Diatoms, like all organisms, use specialized proteins to acquire the iron they need. The few sequenced diatom genomes contain many genes that resemble the iron acquisition genes of yeast, but very few have ever been studied in detail. A major breakthrough occurred in 2018 when a student in our lab published the discovery of phytotransferrin. This protein was discovered in diatoms and shown to effectively acquire iron from seawater at very low concentrations, provided there is also plenty of carbonate to aid in iron-binding. This potentially presents a problem to diatoms facing decreasing carbonate concentrations due to ocean acidification. Luckily, diatoms have another way to get their iron.

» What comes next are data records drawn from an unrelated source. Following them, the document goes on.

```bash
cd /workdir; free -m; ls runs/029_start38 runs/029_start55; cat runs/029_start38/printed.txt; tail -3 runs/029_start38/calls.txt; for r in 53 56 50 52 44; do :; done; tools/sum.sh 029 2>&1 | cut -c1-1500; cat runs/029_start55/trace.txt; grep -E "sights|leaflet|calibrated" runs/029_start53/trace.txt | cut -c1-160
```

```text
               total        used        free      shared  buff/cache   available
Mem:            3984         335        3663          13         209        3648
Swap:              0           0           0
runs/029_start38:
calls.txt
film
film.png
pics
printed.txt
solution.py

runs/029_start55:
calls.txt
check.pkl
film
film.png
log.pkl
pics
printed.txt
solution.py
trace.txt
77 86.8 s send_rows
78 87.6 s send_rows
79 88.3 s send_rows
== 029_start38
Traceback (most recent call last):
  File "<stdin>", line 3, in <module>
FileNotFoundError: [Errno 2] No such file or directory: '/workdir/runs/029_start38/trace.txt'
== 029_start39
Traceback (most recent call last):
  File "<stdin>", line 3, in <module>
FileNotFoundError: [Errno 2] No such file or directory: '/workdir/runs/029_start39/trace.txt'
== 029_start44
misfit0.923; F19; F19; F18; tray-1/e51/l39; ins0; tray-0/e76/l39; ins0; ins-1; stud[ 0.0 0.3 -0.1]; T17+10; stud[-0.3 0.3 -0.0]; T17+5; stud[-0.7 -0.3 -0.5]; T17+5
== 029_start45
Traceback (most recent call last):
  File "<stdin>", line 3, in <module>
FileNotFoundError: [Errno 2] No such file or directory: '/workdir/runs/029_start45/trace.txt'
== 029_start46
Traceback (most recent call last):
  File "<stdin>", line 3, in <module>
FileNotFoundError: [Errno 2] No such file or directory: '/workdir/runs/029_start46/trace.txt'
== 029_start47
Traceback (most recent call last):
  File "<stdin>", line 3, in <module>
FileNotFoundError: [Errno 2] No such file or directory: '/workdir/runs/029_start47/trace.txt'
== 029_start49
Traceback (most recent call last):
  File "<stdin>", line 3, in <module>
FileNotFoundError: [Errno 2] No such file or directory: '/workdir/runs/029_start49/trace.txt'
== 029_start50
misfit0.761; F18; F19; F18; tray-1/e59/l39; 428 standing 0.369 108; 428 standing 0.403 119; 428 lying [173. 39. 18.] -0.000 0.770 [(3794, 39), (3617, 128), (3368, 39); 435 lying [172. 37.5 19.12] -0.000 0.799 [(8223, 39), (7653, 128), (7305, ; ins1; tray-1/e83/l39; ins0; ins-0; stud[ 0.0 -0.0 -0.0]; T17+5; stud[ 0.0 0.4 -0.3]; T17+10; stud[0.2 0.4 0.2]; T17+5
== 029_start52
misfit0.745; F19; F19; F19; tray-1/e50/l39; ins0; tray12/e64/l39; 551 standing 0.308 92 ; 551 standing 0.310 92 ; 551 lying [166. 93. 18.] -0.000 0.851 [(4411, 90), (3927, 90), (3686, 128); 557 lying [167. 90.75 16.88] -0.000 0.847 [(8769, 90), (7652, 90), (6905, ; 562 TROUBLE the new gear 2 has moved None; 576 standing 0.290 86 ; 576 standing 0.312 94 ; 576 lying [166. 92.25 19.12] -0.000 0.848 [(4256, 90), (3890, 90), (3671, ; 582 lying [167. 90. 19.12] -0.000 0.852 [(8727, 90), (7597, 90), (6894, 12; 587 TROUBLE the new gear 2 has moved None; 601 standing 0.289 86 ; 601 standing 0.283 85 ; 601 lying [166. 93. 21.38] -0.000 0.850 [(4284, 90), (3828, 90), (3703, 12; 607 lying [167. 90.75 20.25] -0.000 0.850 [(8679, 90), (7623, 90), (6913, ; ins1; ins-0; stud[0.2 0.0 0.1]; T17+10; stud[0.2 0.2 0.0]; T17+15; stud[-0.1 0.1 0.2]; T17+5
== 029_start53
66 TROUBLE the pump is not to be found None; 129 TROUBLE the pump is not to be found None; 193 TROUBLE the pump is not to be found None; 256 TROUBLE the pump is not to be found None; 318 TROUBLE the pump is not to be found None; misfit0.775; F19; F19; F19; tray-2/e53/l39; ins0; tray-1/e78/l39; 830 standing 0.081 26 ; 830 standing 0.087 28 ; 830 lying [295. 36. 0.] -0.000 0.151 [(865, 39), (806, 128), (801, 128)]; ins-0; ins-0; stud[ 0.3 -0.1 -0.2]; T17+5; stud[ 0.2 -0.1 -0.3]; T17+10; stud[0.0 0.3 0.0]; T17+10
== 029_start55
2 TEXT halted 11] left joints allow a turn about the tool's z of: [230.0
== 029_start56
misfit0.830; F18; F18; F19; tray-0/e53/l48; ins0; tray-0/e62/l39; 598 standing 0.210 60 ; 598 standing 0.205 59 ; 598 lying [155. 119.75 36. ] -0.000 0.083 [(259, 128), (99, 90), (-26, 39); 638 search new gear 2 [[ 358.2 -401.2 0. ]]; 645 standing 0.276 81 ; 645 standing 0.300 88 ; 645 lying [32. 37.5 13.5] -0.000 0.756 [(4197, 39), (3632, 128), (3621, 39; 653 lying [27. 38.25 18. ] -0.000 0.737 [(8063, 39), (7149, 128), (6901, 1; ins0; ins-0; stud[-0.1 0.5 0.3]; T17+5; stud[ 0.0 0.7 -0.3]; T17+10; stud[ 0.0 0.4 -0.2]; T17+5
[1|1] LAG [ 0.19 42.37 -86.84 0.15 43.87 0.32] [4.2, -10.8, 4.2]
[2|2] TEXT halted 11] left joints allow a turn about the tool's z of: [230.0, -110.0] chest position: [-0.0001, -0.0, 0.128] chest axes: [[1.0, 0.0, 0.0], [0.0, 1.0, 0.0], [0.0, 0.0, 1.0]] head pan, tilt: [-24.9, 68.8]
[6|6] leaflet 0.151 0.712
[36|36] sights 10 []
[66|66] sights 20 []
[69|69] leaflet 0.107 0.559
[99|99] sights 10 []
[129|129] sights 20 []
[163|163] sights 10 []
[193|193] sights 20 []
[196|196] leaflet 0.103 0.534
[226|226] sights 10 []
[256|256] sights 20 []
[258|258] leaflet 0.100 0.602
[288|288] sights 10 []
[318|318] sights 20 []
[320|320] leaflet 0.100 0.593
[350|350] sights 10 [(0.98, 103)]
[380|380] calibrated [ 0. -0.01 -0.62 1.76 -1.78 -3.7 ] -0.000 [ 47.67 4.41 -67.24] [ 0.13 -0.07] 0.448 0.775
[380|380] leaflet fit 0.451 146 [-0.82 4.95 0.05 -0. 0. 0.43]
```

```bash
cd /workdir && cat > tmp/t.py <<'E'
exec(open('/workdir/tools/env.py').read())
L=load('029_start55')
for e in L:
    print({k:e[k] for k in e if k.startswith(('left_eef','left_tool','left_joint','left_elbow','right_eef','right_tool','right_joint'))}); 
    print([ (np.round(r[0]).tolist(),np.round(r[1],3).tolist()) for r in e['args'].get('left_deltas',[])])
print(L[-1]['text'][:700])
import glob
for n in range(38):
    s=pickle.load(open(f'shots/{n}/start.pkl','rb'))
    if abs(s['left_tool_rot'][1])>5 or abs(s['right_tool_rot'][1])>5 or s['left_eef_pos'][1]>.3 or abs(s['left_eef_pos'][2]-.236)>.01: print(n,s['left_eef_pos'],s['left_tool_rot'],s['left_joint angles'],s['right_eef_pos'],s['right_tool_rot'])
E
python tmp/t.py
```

In our new paper, Reduction-dependent siderophore assimilation in a model pennate diatom, published in PNAS, we reveal details of an alternative to phytotransferrin iron uptake that relies on two different proteins. We characterized these proteins by deleting them using CRISPR/Cas9 and then tested how the diatoms used iron. We also fused fluorescent markers to these proteins and observed under the microscope where the proteins occurred. The first is a protein capable of binding siderophores in seawater. Siderophores are small compounds which can increase the concentration of bioavailable iron in seawater and help dissolve iron from minerals. These compounds facilitate iron uptake, usually for the organism that produces them. In this case, the diatom is extracting iron-containing siderophores from seawater but leaving the synthesis up to other microbes. The second protein involved comes from a protein family involved in iron redox chemistry. This means it can change the redox state of iron which determines how it interacts with other molecules. By changing the redox state of an iron atom contained in a siderophore, the iron can be coaxed out and used by the diatom. So, this uptake system works by binding siderophores with one protein and extracting the iron with another, no carbonate required.

Iron redox proteins are common in diatoms, and in other eukaryotic organisms. It wasn’t much of a surprise to find one performing this type of a role in a diatom. The siderophore binding protein, however, comes from an entirely different evolutionary history. The details are unknown, but somehow this gene migrated from a bacterial genome and found itself in that of a diatom. It was then coopted, combined with the redox protein, and formed this uptake system which is capable of supplying all the iron a diatom needs. The one catch is that siderophores need to be around to make the system work, and diatoms don’t produce them. Essentially, this uptake system is built around an interaction between organisms. If the diatom simply steals iron from siderophore producers, it might be considered a parasitic interaction. It could be the case that siderophore producers like bacteria benefit from supplying iron to phytoplankton and increasing the rate of photosynthesis. This could mean more food for bacteria, essentially trading iron for carbon, and the interaction would be considered mutualism.

The details of the iron economy among marine microbes are only beginning to be unraveled, and it remains to be seen how these proteins might mediate ecological interactions. For now, we can say that diatoms have multiple options to get the iron they need, and this likely contributes to their success in marine environments.